Going into this year I felt like things were slowly coming together where I could put myself into a position to have a good race.  My training had been pretty specific for this race, having focused on hill workouts, technical footing, trail tempo running and adding in just a few road races as tune up.  McKay Hollow is the perfect course for me; plenty of climbing, not too short, not too long and conditions that typically favor my running ability.  Change any of those conditions and there are plenty of guys who have my number.  So when I saw the weather on race morning of rain and cold temperatures, I wasn't sure how that would impact everything, but I hadn't trained this hard to mail it in, no matter who was running.

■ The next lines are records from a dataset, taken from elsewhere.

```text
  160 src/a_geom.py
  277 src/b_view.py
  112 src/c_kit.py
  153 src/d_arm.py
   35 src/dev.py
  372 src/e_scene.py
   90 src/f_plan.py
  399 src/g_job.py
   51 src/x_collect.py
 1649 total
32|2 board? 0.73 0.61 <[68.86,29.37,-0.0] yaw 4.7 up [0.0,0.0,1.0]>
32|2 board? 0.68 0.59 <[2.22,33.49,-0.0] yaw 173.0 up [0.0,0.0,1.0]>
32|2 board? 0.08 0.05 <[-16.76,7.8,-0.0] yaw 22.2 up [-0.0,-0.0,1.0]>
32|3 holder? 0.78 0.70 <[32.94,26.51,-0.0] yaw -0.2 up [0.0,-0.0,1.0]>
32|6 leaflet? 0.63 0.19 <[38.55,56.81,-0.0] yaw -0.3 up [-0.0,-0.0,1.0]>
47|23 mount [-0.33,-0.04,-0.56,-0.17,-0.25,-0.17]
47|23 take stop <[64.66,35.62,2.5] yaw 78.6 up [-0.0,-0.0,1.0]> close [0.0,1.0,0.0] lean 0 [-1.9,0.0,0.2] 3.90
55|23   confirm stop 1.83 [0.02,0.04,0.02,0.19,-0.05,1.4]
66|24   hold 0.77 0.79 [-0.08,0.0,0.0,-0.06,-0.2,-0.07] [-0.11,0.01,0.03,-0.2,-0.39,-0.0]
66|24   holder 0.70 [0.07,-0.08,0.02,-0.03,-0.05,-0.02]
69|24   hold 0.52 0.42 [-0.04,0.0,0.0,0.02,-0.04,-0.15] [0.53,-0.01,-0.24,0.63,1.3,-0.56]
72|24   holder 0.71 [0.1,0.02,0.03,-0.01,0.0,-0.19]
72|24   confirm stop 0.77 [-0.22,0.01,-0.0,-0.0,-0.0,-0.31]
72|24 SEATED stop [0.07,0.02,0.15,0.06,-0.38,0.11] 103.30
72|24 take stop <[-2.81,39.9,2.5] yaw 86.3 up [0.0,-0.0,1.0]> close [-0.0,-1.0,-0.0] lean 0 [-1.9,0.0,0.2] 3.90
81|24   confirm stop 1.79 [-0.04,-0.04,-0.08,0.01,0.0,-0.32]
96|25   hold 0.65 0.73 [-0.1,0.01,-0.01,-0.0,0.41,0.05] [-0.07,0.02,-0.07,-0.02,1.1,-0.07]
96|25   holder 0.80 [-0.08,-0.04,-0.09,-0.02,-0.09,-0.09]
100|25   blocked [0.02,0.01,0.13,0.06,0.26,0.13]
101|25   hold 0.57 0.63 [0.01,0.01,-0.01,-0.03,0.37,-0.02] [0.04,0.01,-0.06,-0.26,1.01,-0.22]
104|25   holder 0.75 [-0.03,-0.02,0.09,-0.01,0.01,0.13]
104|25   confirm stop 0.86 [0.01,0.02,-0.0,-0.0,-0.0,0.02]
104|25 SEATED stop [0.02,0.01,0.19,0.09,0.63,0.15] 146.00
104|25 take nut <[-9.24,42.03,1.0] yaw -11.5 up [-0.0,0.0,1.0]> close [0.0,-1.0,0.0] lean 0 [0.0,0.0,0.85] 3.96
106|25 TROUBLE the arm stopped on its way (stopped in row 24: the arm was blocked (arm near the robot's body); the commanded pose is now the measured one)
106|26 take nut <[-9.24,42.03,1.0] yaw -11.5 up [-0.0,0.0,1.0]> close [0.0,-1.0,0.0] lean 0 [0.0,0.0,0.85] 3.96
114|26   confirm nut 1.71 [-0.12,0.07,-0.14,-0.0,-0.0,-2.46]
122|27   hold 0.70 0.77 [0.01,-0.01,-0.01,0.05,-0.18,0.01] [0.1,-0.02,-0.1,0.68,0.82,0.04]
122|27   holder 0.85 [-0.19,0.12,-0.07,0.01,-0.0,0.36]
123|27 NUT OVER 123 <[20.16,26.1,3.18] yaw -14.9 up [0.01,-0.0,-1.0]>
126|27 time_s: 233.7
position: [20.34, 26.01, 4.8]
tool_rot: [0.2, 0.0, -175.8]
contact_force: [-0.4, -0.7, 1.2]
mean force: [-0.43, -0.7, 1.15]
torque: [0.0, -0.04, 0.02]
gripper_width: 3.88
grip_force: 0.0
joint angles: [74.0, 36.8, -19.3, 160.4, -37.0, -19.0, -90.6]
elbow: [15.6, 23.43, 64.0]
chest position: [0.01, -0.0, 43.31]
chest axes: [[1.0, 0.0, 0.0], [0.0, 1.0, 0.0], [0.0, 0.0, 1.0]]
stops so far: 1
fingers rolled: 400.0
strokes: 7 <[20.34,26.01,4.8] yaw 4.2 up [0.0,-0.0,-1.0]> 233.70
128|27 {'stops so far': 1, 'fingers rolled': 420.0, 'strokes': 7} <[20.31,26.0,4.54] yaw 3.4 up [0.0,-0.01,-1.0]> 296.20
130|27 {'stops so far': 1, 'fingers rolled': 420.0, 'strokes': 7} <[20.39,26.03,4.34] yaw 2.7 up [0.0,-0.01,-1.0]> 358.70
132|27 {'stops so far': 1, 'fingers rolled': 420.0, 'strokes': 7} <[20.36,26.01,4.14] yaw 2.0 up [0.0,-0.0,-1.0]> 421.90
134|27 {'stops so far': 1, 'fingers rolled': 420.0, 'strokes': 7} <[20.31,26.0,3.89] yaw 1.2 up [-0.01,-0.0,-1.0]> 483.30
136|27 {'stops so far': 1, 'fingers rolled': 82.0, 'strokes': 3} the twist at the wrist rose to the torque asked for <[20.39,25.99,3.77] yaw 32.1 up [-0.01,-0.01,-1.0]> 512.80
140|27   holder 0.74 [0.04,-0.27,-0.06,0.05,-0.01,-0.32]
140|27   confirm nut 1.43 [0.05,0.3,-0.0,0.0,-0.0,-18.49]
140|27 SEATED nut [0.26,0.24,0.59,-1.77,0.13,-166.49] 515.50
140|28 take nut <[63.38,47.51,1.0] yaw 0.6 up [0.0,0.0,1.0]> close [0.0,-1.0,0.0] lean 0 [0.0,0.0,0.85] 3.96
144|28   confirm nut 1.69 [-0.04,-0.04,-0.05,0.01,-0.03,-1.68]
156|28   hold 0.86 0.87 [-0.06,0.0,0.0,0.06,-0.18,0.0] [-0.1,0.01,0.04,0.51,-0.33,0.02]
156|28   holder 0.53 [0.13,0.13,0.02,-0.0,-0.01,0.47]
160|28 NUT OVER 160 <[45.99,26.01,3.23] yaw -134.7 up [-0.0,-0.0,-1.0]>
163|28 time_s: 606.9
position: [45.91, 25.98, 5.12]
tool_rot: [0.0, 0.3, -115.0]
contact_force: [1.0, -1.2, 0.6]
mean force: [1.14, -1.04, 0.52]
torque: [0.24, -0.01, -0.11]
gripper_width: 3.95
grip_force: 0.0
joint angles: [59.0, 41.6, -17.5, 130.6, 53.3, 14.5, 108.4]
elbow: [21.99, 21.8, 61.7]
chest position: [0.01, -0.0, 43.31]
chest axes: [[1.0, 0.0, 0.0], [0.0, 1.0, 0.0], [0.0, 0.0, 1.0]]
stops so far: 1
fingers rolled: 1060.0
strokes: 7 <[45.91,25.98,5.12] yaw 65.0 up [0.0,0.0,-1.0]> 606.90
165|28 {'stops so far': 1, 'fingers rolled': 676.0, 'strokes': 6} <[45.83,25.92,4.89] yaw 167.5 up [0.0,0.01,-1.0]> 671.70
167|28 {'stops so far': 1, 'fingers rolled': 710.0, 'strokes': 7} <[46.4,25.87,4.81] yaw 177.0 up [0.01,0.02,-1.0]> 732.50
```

My warmup consisted of some high knees and butt kicks for about 30 seconds.  It was right from there to running 6:30 pace out on the road section with Brandon Mader.  He had been recently injured, but after a very fast half marathon last weekend and national class trail running talent, I am no where near his class.  Together we pulled ahead slightly, and after dropping off the mountain, he pulled ahead by a few seconds as we rounded Logan Point.  The pace on the trail portion was in the low 7's, but slowed once we started to climb into Super Cuts.  We again ran together, meaning hand climbed through the rocks and then down along Stone Cuts Bypass.  I lengthened out my stride coming off of the ridge and confidently ran down the rocky downhill toward 3 Benches.  Mader had  pulled away to where I couldn't see him anymore, but likewise, I did not see anyone behind me as I made the turn onto Mountain Mist.

I remember looking back at my pace from last year heading out on Mountain Mist and thinking that it was way too fast, trying to keep up with George Heeschen and Brad Schroeder.  But chasing Mader and staying right at 7:30 pace to the point felt very comfortable this year.  I didn't climb up War Path Ridge very well, but I kept a running motion while trying to preserve enough energy to be able to get right back to it when I reached the aid station.

Conditions were really this bad.

I thought maybe I was loosing it when I reached O'Shaugnessy Point and saw Mader talking with Brandon York.  I shook my head trying to clear the sleep out of my eyes and just ran past.  By the time I reached Rest Shelter, he had caught up and told me that the race was just an experiment to see if post injury he was ready to run trails again.  We pushed the pace pretty hard down Rest Shelter, probably harder than I would have alone, knowing that that he was behind me and it seemed like he wanted to go faster.  Our 6th mile split was 7:17.  Just about the time we reached Kathy's bench, he said that he wasn't feeling it and wished me luck.  I said thanks and rolled on down to Slush Mile.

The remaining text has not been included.